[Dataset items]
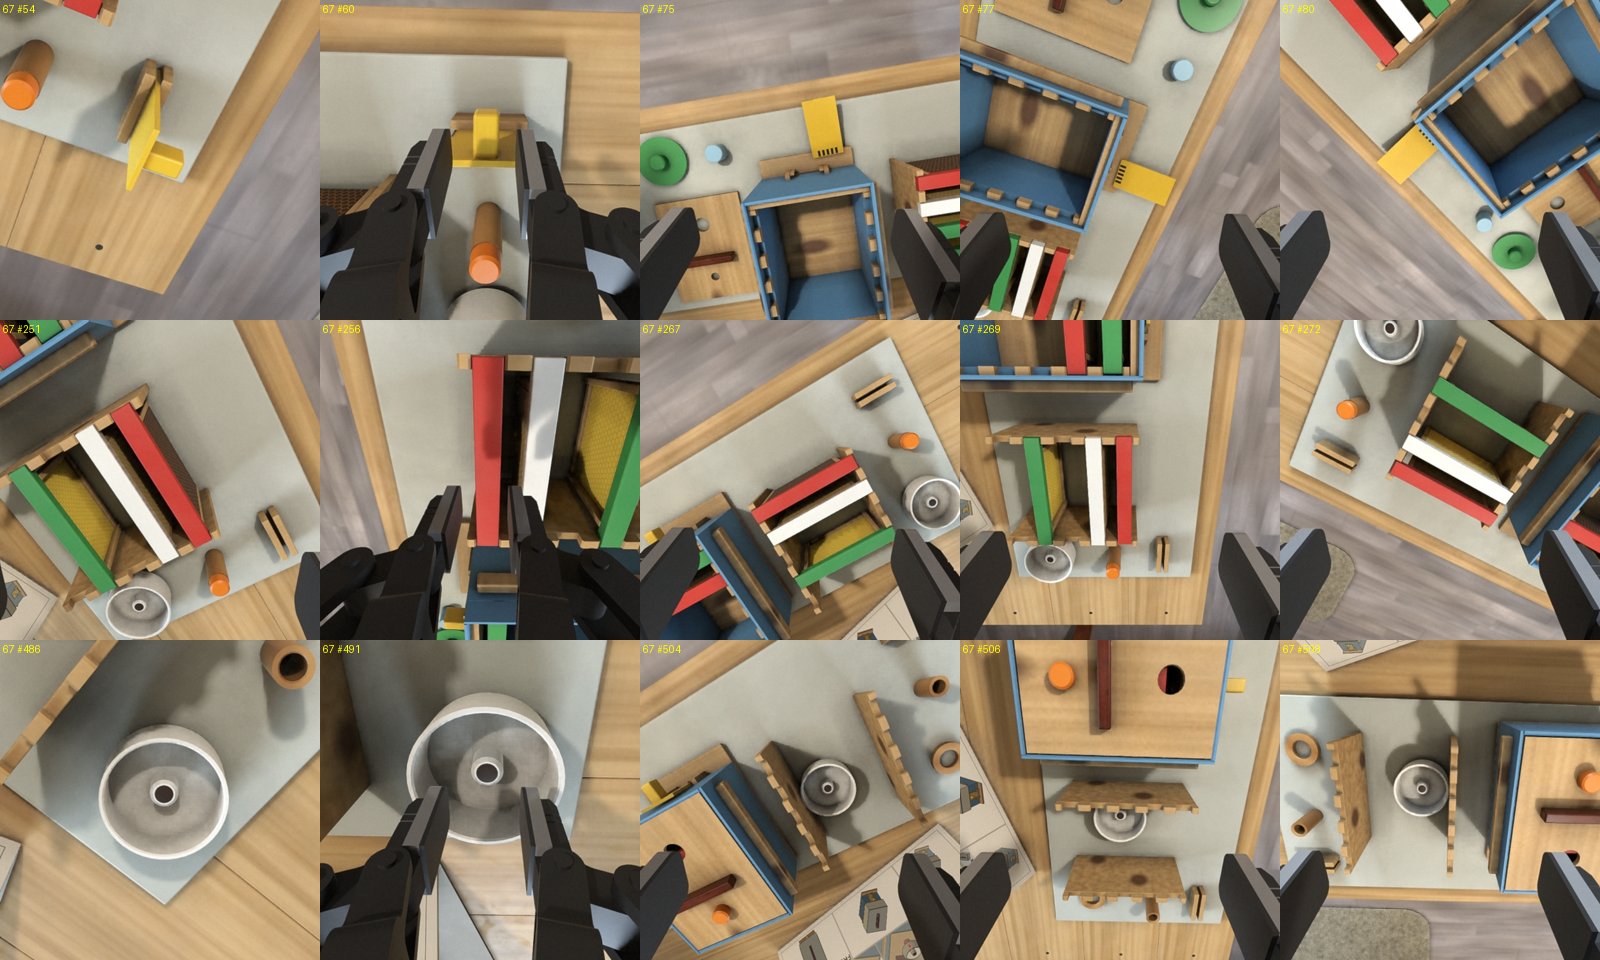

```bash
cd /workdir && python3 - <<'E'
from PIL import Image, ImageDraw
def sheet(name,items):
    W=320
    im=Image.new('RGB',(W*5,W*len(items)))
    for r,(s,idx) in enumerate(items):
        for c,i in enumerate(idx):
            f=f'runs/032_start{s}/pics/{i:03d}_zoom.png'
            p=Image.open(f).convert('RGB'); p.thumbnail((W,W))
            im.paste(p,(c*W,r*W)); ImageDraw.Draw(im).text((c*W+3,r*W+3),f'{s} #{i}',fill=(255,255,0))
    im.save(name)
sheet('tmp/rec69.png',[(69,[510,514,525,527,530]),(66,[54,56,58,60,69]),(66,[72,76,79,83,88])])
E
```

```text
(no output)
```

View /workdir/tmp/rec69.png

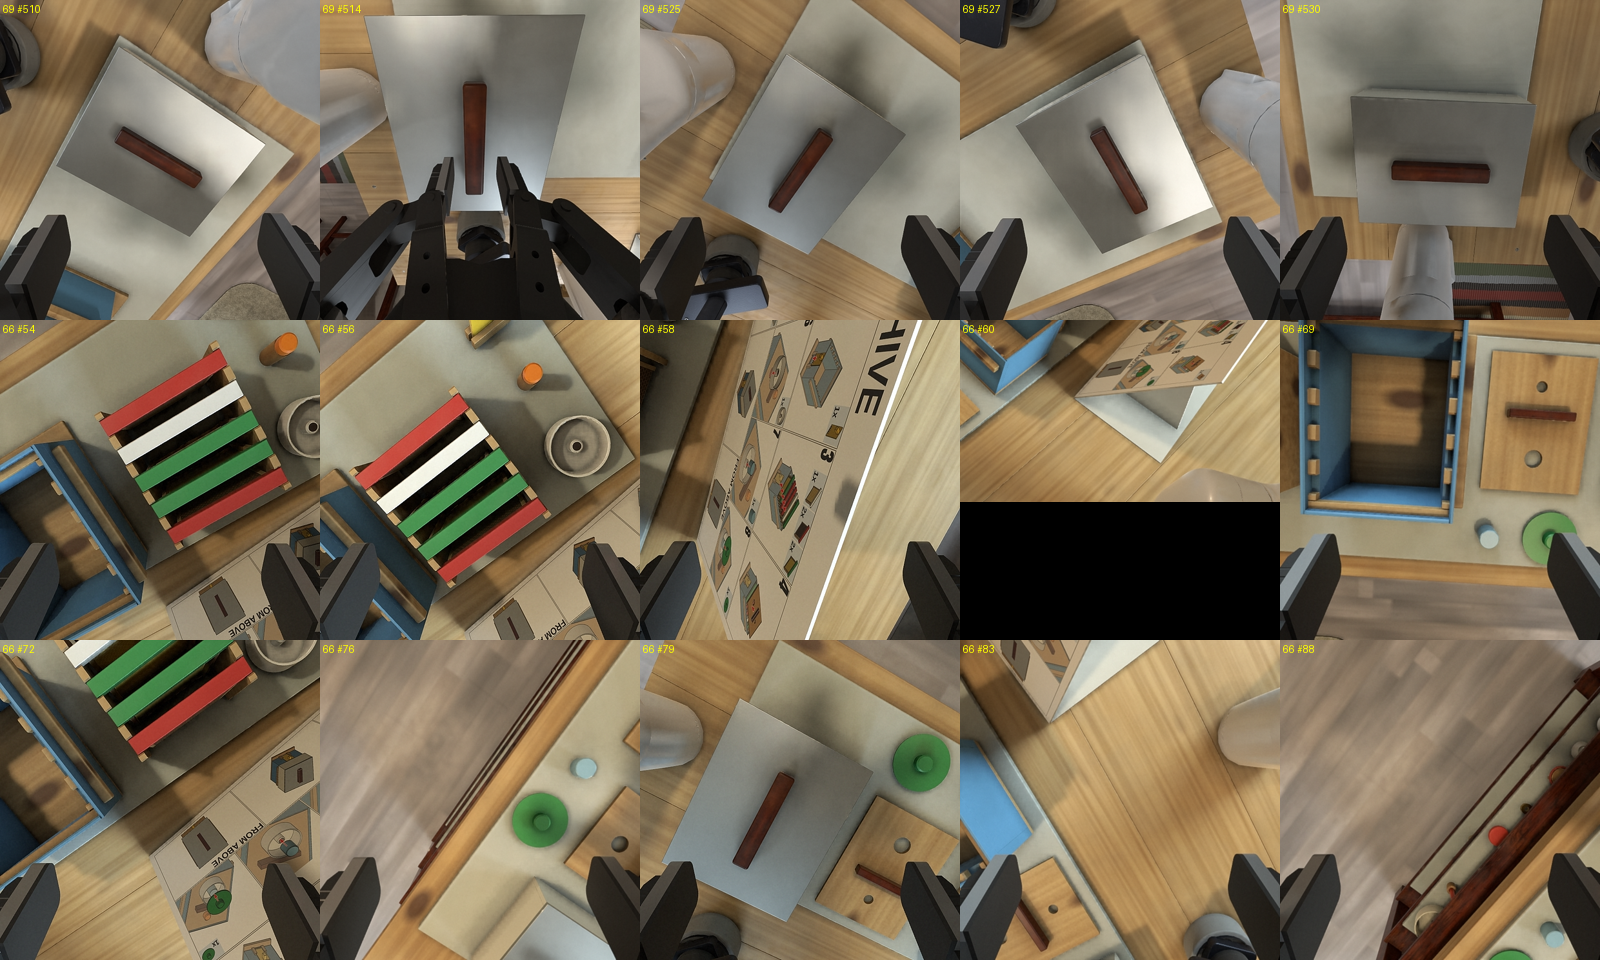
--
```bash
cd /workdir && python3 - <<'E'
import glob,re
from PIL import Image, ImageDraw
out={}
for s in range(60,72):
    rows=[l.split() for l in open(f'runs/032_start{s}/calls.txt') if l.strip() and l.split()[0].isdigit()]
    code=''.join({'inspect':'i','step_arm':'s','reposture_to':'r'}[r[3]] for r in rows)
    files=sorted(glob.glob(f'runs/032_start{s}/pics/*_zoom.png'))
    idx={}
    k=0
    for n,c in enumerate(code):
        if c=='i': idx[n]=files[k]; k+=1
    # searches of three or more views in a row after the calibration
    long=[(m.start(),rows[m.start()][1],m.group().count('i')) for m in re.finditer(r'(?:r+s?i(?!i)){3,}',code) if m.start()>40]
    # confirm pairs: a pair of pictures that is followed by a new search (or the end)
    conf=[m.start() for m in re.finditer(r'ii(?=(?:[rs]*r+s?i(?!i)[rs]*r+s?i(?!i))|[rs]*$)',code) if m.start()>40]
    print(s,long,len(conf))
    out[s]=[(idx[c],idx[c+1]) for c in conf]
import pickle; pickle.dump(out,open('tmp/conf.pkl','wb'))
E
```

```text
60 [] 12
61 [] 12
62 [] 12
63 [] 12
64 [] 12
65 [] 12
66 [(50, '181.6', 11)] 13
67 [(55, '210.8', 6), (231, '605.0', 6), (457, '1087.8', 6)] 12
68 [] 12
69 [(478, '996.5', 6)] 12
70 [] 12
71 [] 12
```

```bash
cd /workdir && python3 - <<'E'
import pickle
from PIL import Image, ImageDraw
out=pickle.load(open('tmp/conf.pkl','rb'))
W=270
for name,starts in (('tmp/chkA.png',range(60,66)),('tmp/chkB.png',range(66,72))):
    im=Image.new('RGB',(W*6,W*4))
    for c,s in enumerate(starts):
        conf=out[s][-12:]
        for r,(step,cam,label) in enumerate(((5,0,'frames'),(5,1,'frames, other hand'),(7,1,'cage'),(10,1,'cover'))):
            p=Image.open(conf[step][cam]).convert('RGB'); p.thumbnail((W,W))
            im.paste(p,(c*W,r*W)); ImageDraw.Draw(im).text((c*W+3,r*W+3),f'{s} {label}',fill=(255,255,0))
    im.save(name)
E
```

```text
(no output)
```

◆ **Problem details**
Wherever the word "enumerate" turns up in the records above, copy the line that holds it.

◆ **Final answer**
    for r,(s,idx) in enumerate(items):
        for c,i in enumerate(idx):
    for n,c in enumerate(code):
    for c,s in enumerate(starts):
        for r,(step,cam,label) in enumerate(((5,0,'frames'),(5,1,'frames, other hand'),(7,1,'cage'),(10,1,'cover'))):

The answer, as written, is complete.